Na realidade, a Cultura comprou a operação da Fnac, mas acabou recebendo dinheiro da empresa francesa para renegociar passivos – e retomar a rentabilidade das lojas ou então acabar de vez com a presença da empresa no País. A segunda alternativa foi ficando evidente com o fechamento em cadeia das lojas da Fnac iniciado há alguns meses – a Fnac Pinheiros, sua primeira no Brasil, fechou em junho – e intensificado nos últimos dias com o encerramento das unidades do Shopping Morumbi, Campinas, Curitiba e Brasília.

No domingo, 16, quem passou pelo número 901 da Avenida Paulista viu as portas da loja fechadas e o aviso de que a livraria continuava atendendo pelo seu site.

Com essa notícia, a Fnac está a um passo de sair de vez do Brasil. Agora só resta a loja do Shopping Flamboyant, em Goiânia – e não se sabe até quando.

Procurada para comentar o fechamento da loja da Paulista, o futuro da de Goiânia e seu próprio futuro, a Cultura respondeu, por meio de sua assessoria de imprensa, que “não comentará nem divulgará dados das suas operações”. Disse ainda: “A Livraria Cultura segue o seu planejamento estratégico para os próximos anos: manter unidades com boa performance, procurando sempre melhorar a experiência do cliente em loja, e reforçar a presença em e-commerce”.

A Fnac não começou do zero quando chegou ao Brasil em 1998. Um ano antes, surgia, na Praça dos Omaguás, em Pinheiros, o projeto megalomaníaco, e caro (R$ 25 milhões), do Ática Shopping Cultural – com 8 mil m2 e cinco andares, ele se tornou a maior livraria de livros e CDs da América Latina. Não deu tão certo quanto se imaginou, e sua venda, no ano seguinte à inauguração, viabilizou a chegada da rede francesa ao País.

Ela logo tentou corrigir alguns exageros cometidos pela Ática, e incluiu outros produtos, sobretudo eletrônicos, em seu portfólio. Com o tempo, e esse foi o primeiro erro da empresa, de acordo com o mercado, os livros foram perdendo seu espaço na loja – e, portanto, a livraria foi perdendo importância para as editoras. Quatro anos atrás, ela era responsável por cerca de 2% do faturamento das editoras. Recentemente, muitas delas já nem negociavam mais com Fnac. A Cultura, comenta-se, responde por cerca de 8%, e a Saraiva, por 30%. Por ora, já que nenhuma das duas está, porém, em situação melhor que estava a Fnac.

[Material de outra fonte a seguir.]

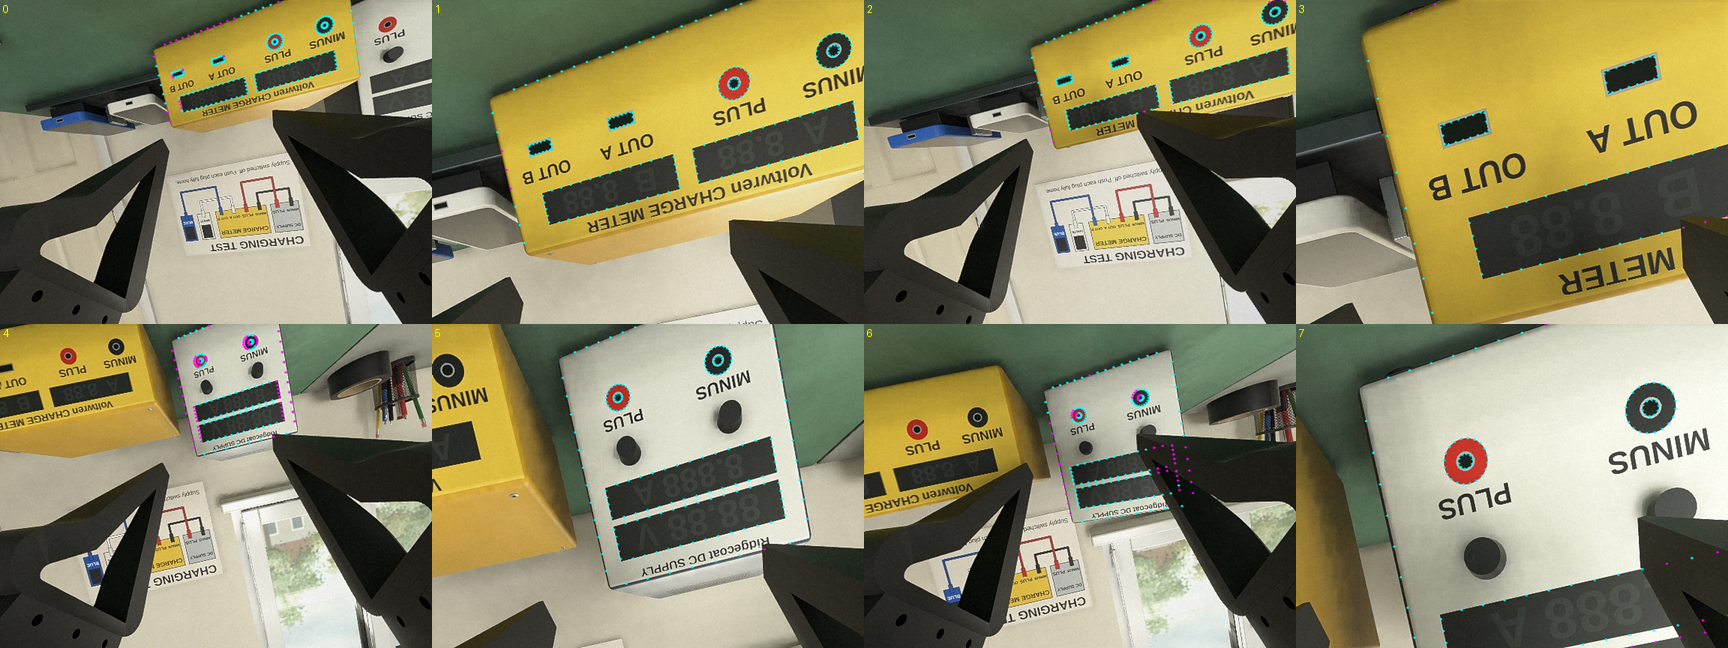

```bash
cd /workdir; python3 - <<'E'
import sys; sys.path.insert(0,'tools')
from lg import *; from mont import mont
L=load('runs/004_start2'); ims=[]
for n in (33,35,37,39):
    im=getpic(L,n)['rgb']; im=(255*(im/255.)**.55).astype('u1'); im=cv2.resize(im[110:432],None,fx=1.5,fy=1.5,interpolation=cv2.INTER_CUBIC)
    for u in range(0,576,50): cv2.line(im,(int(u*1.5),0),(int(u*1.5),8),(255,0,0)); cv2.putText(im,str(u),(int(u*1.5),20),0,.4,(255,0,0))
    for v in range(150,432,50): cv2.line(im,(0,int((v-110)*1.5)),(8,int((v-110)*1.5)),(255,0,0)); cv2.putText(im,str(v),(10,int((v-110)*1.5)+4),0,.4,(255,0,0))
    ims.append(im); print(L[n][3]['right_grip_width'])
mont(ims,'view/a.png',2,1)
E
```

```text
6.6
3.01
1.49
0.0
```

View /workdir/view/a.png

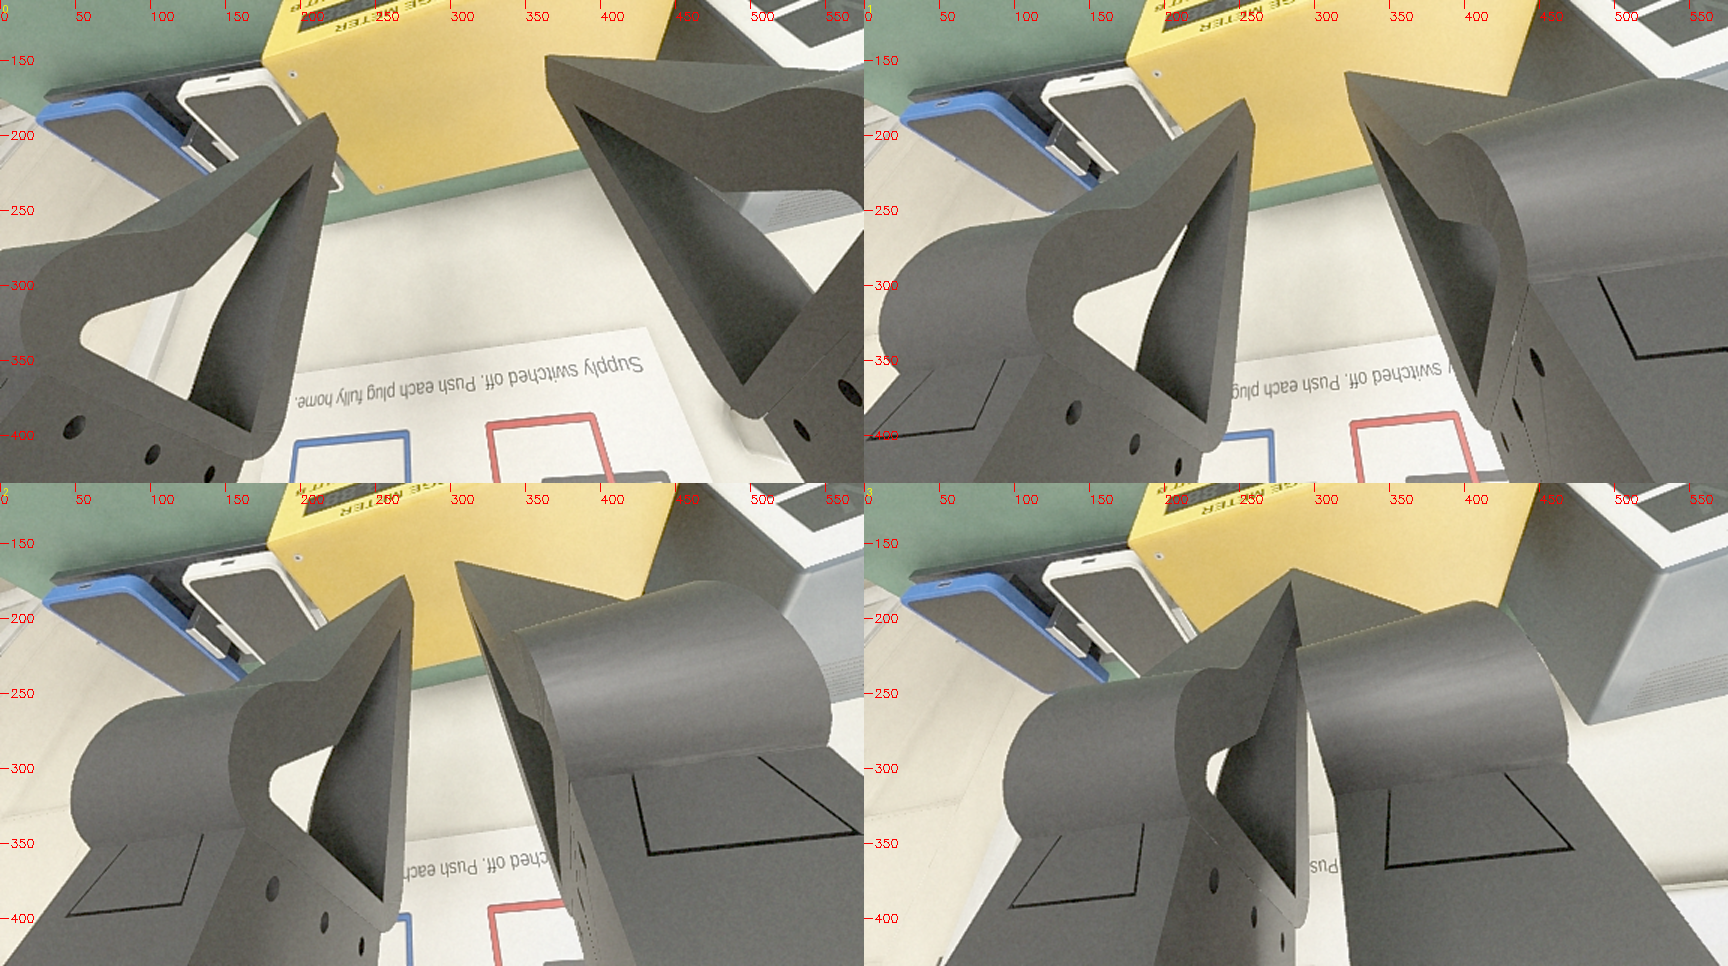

Os planos de expansão também atrapalharam o desempenho da empresa, recorda Gerson Ramos, ex-funcionário da Ática e depois da Fnac, onde ficou por dois anos, e hoje diretor comercial da editora Planeta. “Seu modelo dependia de grande volume para se sustentar. Ela queria 20 lojas em cinco anos, mas só conseguiu abrir 11 em 15 anos”, comenta.

Quando a Livraria Cultura anunciou, 14 meses atrás, que estava comprando a operação da Fnac no Brasil, o mercado já imaginou que o cenário seria esse mesmo: o fim da rede no País. A Cultura estava, então, ganhando dinheiro para, como se repete pelo mercado, “fazer o trabalho sujo”: demitir, romper contratos.

Devendo para fornecedores, demitindo funcionários e fechando lojas, a Cultura já vinha enfrentando sua própria crise. “A Fnac acrescentou um problema à vida da Cultura. Ela mais atrapalhou do que ajudou. Consumiu o tempo e a energia de que ela precisava para ter foco para resolver seus próprios problemas”, comenta uma fonte do mercado. Até o ano passado, a rede de Pedro Herz tentava fazer alguns acertos pontuais com editoras que considerava importante. Hoje, diz outra fonte, nem isso.

“É lamentável, mas a questão da Fnac era anunciada. Nunca vi uma coisa tão complexa quanto à situação que as grandes redes estão vivendo. Estamos falando de 40% do mercado. Não consigo imaginar solução de curto prazo”, comenta Luiz Antonio Torelli, presidente da Câmara Brasileira do Livro.

O editor e livreiro Alexandre Martins Fontes também diz que nunca viveu uma crise como esta. “Estou muito preocupado com o futuro das livrarias físicas no Brasil e a Fnac é mais uma vítima. Mas essa crise, sem precedentes, tem várias origens. É macroeconômica, é política, mas é também de responsabilidade do próprio mercado, que tomou decisões erradas, como, por exemplo, priorizar outros produtos em detrimento do livro”, diz Alexandre que há tempos não via mais a Fnac da Paulista, distante alguns poucos metros de sua Martins Fontes, como concorrente.